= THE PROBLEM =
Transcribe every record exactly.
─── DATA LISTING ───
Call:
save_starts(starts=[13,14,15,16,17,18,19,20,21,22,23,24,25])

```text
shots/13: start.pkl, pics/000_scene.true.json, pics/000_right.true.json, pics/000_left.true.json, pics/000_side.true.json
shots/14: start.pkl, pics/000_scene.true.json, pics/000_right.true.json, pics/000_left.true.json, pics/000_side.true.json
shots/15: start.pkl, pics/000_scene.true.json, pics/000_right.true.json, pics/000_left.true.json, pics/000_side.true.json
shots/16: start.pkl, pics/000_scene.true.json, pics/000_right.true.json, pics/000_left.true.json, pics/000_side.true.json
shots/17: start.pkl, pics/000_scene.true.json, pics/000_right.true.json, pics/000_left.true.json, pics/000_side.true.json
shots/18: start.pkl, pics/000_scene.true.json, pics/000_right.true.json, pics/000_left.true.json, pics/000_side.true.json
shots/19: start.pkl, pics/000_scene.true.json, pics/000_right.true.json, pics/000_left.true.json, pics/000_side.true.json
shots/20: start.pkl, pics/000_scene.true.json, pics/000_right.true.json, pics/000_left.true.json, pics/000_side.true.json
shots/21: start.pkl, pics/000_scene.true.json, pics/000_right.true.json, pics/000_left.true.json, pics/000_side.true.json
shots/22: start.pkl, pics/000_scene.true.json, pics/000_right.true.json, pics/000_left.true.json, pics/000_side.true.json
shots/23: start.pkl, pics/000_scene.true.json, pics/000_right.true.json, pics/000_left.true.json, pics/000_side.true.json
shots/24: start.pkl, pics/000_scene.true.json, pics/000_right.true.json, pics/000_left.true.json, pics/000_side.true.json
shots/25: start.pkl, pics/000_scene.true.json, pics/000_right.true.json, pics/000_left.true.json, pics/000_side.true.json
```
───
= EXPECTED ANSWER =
Call:
save_starts(starts=[13,14,15,16,17,18,19,20,21,22,23,24,25])

```text
shots/13: start.pkl, pics/000_scene.true.json, pics/000_right.true.json, pics/000_left.true.json, pics/000_side.true.json
shots/14: start.pkl, pics/000_scene.true.json, pics/000_right.true.json, pics/000_left.true.json, pics/000_side.true.json
shots/15: start.pkl, pics/000_scene.true.json, pics/000_right.true.json, pics/000_left.true.json, pics/000_side.true.json
shots/16: start.pkl, pics/000_scene.true.json, pics/000_right.true.json, pics/000_left.true.json, pics/000_side.true.json
shots/17: start.pkl, pics/000_scene.true.json, pics/000_right.true.json, pics/000_left.true.json, pics/000_side.true.json
shots/18: start.pkl, pics/000_scene.true.json, pics/000_right.true.json, pics/000_left.true.json, pics/000_side.true.json
shots/19: start.pkl, pics/000_scene.true.json, pics/000_right.true.json, pics/000_left.true.json, pics/000_side.true.json
shots/20: start.pkl, pics/000_scene.true.json, pics/000_right.true.json, pics/000_left.true.json, pics/000_side.true.json
shots/21: start.pkl, pics/000_scene.true.json, pics/000_right.true.json, pics/000_left.true.json, pics/000_side.true.json
shots/22: start.pkl, pics/000_scene.true.json, pics/000_right.true.json, pics/000_left.true.json, pics/000_side.true.json
shots/23: start.pkl, pics/000_scene.true.json, pics/000_right.true.json, pics/000_left.true.json, pics/000_side.true.json
shots/24: start.pkl, pics/000_scene.true.json, pics/000_right.true.json, pics/000_left.true.json, pics/000_side.true.json
shots/25: start.pkl, pics/000_scene.true.json, pics/000_right.true.json, pics/000_left.true.json, pics/000_side.true.json
```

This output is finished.